Сама решетка, как помнила Хелена, выходила в огромную пещеру, едва тронутую руками разумных. В центре гигантской каверны располагались пыточные. Тусклый свет от многочисленных жаровен и редких факелов едва достигал стен, где выбиты тесные камеры для таких, как она. Потолок тоже особо не поразглядываешь — кончики сталактитов и темень, больше ничего. И, конечно, крики боли, в рабочее время, и стоны, когда утомившиеся палачи уходили отдыхать. Этого добра в пещере хватало с запасом. Впрочем, когда такой фон звучит постоянно, его тоже перестаешь замечать. Сейчас в центре пещеры негромко переговаривался пяток надсмотрщиков, да пара палачей, подготавливающих инструмент к следующей рабочей трети.
В центре пещеры девушка бывала часто. Слишком часто. Нет, саму Хелену никто не пытал, разве что изредка раздавали оплеухи. Больно и обидно. Но по сравнению с тем, что эти изверги творили с остальными заключенными… А Хелену, если та не отвечала, заставляли наблюдать за всеми экзекуциями. И все чаще жестокость применяемых пыток стала зависеть не от самих пленников, а от ее, Хелены, готовности сотрудничать. Мерзкое чувство, что это она сама пытает людей, крепло в ней треть от трети.

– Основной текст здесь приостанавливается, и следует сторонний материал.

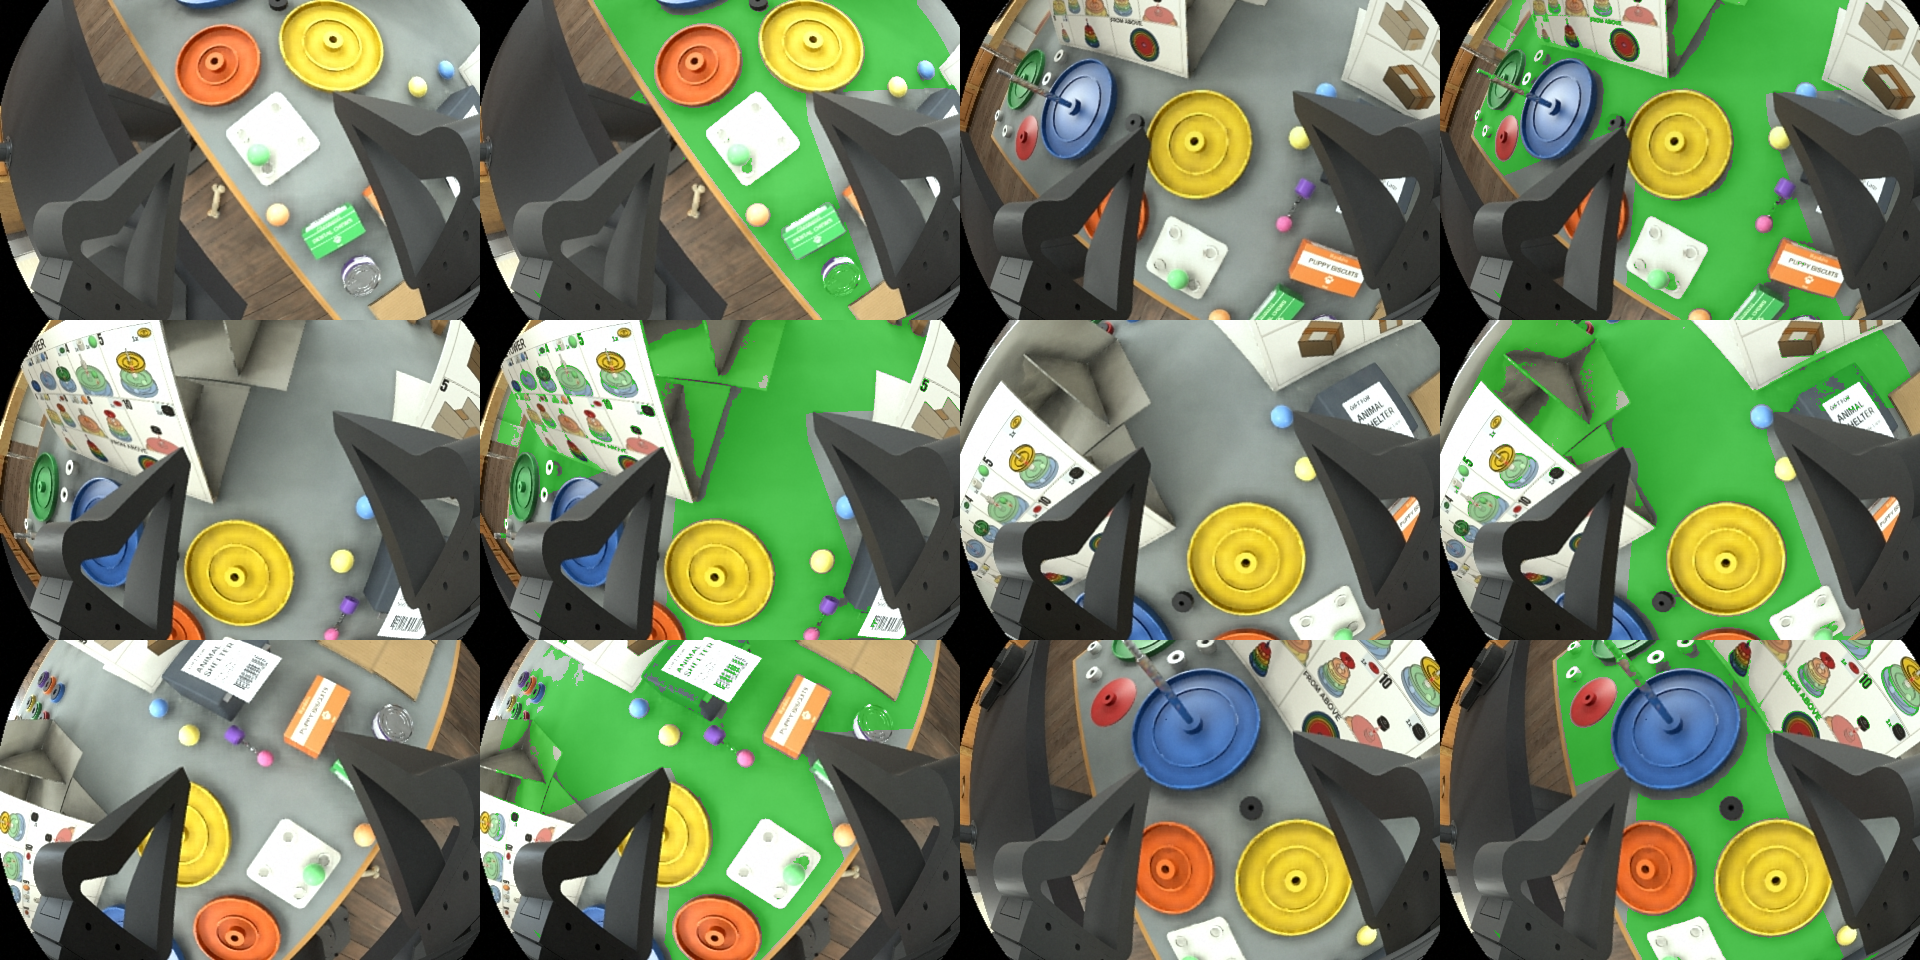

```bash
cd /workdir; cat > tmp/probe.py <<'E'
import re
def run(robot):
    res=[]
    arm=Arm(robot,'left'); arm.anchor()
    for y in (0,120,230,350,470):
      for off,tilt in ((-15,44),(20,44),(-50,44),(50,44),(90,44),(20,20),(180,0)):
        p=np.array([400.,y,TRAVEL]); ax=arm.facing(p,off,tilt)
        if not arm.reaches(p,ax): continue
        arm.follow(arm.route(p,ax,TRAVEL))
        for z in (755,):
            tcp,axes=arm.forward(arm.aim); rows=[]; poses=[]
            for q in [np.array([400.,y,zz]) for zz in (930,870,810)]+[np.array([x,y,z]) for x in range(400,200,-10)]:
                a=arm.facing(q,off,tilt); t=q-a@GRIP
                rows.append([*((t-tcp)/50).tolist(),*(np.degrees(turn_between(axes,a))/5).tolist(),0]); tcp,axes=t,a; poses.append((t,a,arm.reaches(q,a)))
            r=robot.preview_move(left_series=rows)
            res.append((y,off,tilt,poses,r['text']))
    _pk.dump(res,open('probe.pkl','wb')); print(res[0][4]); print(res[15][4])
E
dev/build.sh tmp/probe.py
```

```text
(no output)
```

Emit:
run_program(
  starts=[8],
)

После того, что случилось с любимым папкой, она стала, похоже, незаменимым источником сведений. Вот только, хотя отец и брал ее на некоторые сделки, нужной информации у Хелены не было. Но истязатели не верили дочери купца, как бы она не пыталась доказать обратное. Папочка. Почему ты так рано ушел? Почему не защитил?
Девушка с отстраненным удивлением провела рукой по лицу. Она плачет? Странно. Казалось. Что из нее уже давно вытравили и слезы, и страх. Даже от отчаяния остался лишь пепел — невозможно отчаиваться постоянно. Так же, как и бояться. И плакать. И вот за впервые за несколько третей, точное время в вечно темных казематах не определишь, она снова плачет. Что-то приснилось? Наверное, опять то утро.